Betroffene sollten Hilfe deutlich ablehnen, wenn sie in der Lage sind, alltägliche Dinge (z. B. das Aufheben von Gegenständen, Einkaufen oder Ähnliches) selbst zu erledigen. Wenn nötig, können Hilfsmittel (z. B. eine Greifzange zum Aufheben) eingesetzt werden. Rollstuhlfahrer sollten möglichst verzichten, von anderen geschoben zu werden. Die Teilnahme an einem Rollstuhltraining kann hierfür hilfreich sein. U. U. kann auch ein Elektrorollstuhl vom Arzt verordnet werden.

Hilfsmittel verwenden

Hilfsmittel können nicht nur das Leben erleichtern, sie spielen auch eine große Rolle, um mit körperlichen Beeinträchtigungen ein eigenständiges Leben führen zu können. Manche Hilfsmittel kann der Arzt verordnen, sodass die gesetzliche Krankenkasse den Großteil der Kosten trägt und die Versicherten einen Eigenanteil hinzuzahlen müssen. Als Hilfsmittel im Sinne der gesetzlichen Krankenversicherung (GKV) gelten nach dem Sozialgesetzbuch V § 33 Hilfsmittel, „die im Einzelfall erforderlich sind, um den Erfolg der Krankenbehandlung zu sichern, einer drohenden Behinderung vorzubeugen oder eine Behinderung auszugleichen“. Ausgeschlossen sind davon Hilfsmittel, die auch als allgemeine Gebrauchsgegenstände des täglichen Lebens dienen. So ist z. B. ein Laufband i. d. R. nicht erstattungsfähig, selbst wenn ein Betroffener täglich darauf trainiert, um seine Gehfähigkeit zu verbessern. Die gesetzlichen Krankenkassen stufen es als Sportgerät und damit als Gebrauchsgegenstand ein. Im GKV-Hilfsmittelverzeichnis finden sich die erstattungsfähigen Hilfsmittel.

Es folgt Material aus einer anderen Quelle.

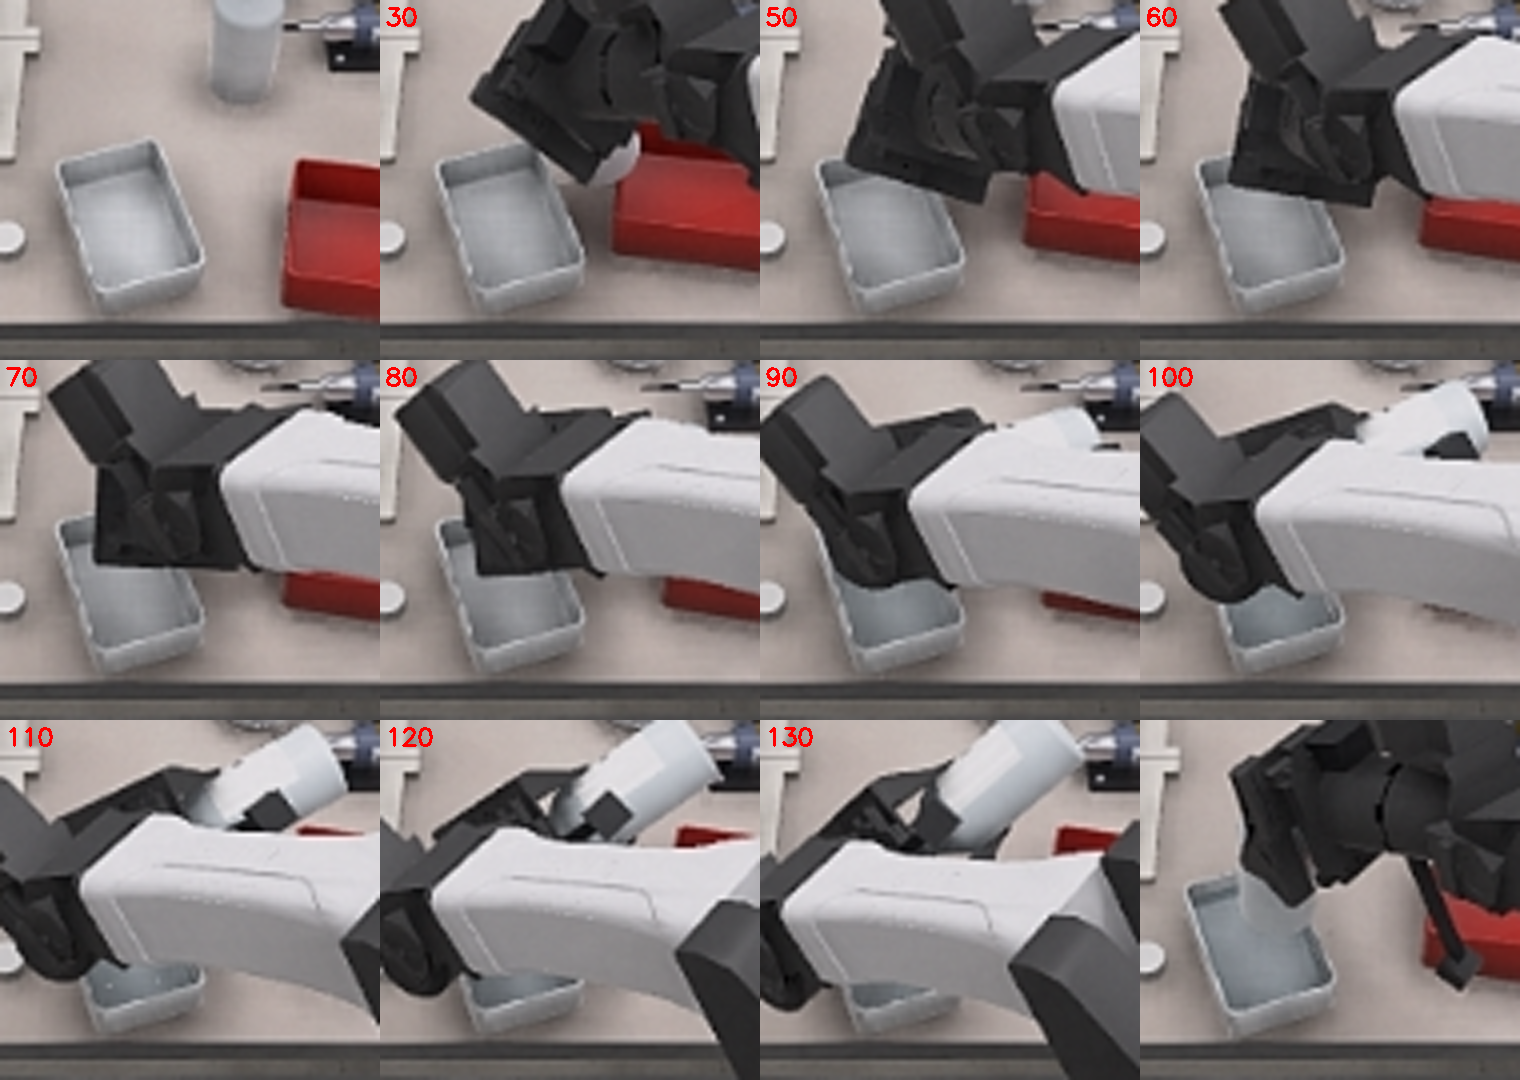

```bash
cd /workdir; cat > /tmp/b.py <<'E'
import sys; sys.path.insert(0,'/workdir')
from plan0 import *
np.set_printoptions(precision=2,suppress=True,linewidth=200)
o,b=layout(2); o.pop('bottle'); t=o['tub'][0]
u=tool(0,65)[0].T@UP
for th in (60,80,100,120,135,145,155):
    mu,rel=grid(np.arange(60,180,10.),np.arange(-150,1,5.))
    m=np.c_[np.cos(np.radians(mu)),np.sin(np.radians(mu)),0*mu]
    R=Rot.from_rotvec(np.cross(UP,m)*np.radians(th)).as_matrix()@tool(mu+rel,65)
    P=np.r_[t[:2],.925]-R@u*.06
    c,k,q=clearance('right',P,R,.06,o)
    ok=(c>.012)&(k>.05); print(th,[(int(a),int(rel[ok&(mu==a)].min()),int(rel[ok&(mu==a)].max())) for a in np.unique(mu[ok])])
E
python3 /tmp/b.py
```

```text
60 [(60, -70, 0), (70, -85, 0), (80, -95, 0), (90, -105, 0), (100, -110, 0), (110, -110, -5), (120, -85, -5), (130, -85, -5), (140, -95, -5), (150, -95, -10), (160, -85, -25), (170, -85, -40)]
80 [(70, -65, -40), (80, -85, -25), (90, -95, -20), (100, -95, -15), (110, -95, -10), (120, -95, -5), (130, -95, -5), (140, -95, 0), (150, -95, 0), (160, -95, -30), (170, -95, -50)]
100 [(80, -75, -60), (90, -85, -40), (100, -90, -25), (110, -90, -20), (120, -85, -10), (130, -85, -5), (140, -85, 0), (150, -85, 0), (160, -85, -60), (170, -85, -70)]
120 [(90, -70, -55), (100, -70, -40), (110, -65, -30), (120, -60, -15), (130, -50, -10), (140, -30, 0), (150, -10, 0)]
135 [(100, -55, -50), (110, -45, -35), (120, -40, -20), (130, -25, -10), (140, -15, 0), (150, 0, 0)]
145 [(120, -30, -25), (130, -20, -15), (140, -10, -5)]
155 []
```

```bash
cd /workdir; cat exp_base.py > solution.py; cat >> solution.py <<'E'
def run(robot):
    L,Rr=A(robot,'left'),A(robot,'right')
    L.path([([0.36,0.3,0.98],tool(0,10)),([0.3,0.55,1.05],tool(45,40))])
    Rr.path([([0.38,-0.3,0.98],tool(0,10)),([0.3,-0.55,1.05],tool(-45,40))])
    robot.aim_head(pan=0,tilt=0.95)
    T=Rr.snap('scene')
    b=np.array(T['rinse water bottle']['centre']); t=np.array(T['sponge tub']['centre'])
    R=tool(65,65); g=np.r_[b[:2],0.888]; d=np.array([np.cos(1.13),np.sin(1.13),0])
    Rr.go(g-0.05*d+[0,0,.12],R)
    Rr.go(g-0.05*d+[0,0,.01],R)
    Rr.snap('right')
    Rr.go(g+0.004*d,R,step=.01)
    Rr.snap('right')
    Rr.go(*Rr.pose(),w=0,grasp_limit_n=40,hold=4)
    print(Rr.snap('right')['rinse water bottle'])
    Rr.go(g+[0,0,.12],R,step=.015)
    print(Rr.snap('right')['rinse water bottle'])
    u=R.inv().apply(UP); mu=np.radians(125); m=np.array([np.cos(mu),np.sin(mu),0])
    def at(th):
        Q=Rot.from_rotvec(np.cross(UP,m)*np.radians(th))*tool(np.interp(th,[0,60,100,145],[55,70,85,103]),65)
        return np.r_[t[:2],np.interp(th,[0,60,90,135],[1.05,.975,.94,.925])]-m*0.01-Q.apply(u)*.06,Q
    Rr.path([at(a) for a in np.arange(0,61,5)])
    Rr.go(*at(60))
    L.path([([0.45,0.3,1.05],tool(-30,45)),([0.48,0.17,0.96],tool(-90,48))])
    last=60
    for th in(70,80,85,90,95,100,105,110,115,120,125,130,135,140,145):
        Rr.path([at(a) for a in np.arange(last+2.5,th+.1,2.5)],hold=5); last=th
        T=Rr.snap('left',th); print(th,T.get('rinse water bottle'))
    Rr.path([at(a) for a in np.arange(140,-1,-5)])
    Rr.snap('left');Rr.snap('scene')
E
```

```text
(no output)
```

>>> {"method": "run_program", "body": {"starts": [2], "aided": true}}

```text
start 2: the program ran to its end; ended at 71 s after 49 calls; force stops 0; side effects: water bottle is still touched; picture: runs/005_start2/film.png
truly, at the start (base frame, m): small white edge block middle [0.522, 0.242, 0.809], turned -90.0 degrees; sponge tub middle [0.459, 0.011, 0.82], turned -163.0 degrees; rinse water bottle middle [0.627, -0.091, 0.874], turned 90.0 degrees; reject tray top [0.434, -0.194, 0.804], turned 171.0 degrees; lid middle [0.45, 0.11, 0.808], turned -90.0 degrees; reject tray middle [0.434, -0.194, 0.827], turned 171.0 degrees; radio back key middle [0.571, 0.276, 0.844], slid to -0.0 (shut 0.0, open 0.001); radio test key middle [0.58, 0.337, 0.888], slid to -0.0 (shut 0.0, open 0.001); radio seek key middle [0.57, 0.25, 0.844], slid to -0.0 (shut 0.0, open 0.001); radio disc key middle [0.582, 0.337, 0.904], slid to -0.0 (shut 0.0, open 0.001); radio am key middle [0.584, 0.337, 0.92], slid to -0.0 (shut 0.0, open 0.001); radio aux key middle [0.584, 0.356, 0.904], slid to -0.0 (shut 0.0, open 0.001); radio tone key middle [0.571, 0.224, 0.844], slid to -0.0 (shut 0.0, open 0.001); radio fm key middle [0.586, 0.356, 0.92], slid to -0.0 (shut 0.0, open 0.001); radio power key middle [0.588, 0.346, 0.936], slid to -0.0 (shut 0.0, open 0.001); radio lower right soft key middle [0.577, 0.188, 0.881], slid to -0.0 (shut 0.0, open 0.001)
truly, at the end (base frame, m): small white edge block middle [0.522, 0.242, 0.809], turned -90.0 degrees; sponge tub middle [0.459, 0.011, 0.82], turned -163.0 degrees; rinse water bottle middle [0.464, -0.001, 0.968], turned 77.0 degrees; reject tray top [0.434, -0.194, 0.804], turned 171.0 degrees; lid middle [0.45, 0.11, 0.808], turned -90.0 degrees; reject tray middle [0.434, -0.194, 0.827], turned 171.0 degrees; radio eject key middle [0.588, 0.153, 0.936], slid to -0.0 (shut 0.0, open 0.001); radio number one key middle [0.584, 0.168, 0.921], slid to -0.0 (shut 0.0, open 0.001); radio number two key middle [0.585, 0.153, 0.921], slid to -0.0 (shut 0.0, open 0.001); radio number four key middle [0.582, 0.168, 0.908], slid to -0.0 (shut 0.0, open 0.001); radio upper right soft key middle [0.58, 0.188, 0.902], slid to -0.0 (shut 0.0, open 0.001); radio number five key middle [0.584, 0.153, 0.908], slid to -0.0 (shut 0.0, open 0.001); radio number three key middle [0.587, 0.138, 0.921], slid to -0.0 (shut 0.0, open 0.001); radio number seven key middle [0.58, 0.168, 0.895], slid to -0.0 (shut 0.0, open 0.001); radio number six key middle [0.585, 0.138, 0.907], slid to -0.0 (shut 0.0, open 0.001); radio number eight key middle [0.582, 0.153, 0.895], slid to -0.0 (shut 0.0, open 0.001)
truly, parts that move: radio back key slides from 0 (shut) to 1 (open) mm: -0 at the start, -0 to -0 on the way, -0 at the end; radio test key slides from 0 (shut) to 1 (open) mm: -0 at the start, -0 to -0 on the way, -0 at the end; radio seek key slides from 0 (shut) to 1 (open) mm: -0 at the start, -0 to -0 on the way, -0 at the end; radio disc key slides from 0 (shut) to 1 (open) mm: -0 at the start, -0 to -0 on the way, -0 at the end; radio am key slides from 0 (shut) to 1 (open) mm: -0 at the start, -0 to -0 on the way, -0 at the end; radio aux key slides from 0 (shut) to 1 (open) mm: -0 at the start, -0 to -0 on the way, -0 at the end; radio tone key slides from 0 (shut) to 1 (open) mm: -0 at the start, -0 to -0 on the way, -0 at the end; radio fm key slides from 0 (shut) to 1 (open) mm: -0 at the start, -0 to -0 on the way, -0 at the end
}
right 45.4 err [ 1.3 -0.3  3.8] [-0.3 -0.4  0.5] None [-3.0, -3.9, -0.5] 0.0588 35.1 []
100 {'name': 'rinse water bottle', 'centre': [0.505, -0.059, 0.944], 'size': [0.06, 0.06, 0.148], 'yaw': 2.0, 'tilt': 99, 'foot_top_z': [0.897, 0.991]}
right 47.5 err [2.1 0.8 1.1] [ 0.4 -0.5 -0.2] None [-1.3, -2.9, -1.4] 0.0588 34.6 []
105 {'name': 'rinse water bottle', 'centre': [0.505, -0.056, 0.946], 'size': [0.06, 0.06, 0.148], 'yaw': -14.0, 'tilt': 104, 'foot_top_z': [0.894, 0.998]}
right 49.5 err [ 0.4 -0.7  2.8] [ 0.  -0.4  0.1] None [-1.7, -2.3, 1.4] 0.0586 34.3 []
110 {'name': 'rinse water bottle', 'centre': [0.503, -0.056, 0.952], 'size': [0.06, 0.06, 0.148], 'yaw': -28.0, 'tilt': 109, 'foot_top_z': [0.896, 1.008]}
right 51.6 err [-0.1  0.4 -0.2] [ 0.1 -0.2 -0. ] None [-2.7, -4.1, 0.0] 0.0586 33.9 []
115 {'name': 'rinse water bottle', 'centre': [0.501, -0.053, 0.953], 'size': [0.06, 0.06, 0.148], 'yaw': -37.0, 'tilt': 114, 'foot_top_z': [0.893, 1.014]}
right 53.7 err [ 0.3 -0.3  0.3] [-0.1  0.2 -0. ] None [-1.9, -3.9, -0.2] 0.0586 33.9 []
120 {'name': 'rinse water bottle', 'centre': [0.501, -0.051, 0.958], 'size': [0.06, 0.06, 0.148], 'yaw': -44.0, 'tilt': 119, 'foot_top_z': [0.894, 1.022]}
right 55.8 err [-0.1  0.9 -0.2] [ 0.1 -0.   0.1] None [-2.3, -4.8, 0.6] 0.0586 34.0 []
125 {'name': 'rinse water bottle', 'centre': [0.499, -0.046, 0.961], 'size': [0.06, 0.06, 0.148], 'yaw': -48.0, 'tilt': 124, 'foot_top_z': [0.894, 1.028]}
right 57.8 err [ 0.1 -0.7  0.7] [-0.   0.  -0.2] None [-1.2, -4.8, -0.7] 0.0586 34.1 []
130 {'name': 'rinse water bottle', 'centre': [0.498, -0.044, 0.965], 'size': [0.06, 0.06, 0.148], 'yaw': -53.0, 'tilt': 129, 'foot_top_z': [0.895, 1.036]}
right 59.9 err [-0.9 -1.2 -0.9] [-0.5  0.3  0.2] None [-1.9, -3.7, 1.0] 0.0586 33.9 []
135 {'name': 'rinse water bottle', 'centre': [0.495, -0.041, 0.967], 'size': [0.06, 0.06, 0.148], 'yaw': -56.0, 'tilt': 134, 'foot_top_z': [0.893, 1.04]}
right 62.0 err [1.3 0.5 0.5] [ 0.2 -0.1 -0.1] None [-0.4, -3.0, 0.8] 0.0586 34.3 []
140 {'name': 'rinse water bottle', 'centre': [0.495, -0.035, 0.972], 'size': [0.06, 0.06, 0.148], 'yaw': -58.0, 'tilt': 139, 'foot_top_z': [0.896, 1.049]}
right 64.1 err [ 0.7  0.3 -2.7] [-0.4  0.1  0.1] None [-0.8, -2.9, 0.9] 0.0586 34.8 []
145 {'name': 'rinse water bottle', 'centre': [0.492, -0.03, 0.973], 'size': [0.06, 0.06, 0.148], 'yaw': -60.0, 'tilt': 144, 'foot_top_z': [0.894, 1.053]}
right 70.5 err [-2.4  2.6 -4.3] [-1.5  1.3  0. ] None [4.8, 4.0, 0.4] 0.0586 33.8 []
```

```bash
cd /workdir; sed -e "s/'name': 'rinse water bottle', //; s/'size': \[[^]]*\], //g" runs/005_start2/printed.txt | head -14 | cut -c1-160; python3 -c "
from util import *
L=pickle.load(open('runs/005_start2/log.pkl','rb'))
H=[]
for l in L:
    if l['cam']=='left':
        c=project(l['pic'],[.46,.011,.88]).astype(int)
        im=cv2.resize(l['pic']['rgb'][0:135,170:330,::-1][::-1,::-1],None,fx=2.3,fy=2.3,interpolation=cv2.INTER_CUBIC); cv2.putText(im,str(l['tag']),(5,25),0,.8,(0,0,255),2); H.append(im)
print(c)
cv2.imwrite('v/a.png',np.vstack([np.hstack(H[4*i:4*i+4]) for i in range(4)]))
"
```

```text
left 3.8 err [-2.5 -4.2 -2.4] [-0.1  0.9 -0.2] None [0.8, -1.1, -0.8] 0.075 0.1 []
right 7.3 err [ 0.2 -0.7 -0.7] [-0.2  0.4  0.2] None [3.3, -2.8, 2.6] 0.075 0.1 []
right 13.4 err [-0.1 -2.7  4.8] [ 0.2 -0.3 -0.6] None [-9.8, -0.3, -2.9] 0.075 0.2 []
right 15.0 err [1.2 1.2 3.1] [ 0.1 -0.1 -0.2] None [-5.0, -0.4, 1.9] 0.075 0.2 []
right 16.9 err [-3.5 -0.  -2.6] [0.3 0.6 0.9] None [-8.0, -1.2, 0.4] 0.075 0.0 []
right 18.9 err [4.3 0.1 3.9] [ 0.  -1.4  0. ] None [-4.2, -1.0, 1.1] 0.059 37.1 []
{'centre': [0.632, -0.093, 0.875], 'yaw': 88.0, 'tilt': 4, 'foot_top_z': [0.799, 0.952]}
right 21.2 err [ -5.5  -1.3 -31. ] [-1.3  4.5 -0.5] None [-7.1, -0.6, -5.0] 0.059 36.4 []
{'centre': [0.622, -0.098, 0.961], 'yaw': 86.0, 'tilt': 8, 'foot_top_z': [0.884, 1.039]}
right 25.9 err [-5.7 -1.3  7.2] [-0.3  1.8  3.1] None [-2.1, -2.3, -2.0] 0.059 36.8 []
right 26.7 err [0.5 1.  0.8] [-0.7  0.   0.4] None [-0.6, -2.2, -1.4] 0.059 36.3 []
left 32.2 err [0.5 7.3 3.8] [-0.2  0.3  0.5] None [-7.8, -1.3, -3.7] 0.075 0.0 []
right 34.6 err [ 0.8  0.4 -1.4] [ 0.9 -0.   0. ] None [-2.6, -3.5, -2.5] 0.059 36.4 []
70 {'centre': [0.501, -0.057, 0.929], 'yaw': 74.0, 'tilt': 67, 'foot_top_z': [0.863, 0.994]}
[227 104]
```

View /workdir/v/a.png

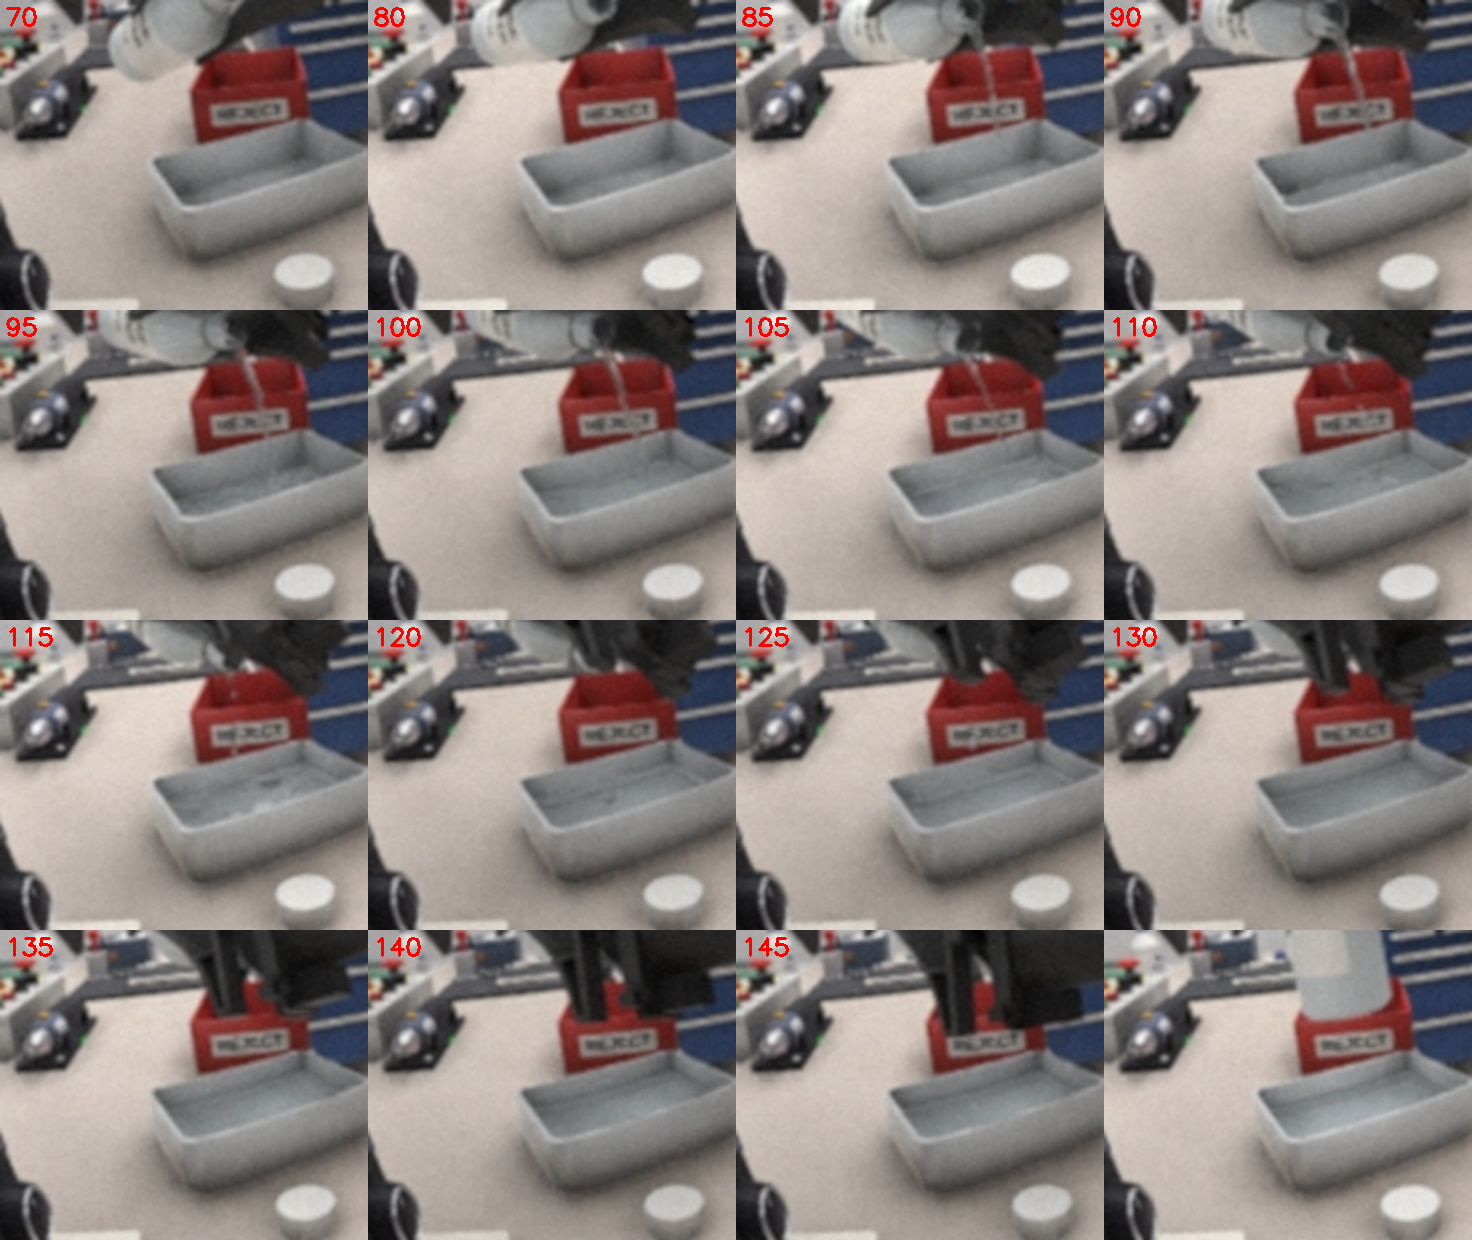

Es ist ratsam, sich bei der Krankenkasse zu erkundigen, ob sie die Kosten auch für andere Gegenstände übernimmt.

Große Hilfsmittelauswahl

Für fast alle Verrichtungen des täglichen Lebens stehen Hilfsmittel zur Verfügung. So gibt es Anziehhilfen, Greifhilfen, Esshilfen, Hilfen für die Körperhygiene, Mobilitätshilfen u. v. m. Das richtige Hilfsmittel zu finden, ist daher nicht immer einfach. Bei der Suche können sowohl der Arzt, Therapeuten, die MS-Schwester und andere Betroffene mit ähnlichen Problemen helfen. Vor allem andere Betroffene mit MS können eigene Erfahrungen mit Hilfsmitteln beisteuern und die Auswahl eingrenzen. Doch manche Hilfsmittel muss jeder Betroffene selbst ausprobieren, um zu sehen, ob sie sich tatsächlich für den gewünschten Zweck eignen.

Auch die häusliche Umgebung sollte den körperlichen Einschränkungen angepasst werden. So ist es für Rollstuhlfahrer beispielsweise wichtig, dass Arbeitsplatten nicht zu hoch angebracht sind oder sie sich absenken lassen, der Rollstuhl unter dem Esstisch Platz findet, Türen breit genug sind usw. Bei Einschränkungen der Gehfähigkeit sollten Stolperfallen aus dem Weg geräumt werden, eventuell sind Haltegriffe z. B. im Bad nötig.

Es mag paradox klingen, aber auch ein Pflegedienst kann dazu beitragen, ein eigenständiges Leben zu ermöglichen, indem dieser Menschen mit MS bei Tätigkeiten hilft, zu denen diese nicht mehr allein imstande sind. Mit Unterstützung eines Pflegedienstes können viele Betroffene weiterhin in den eigenen vier Wänden leben.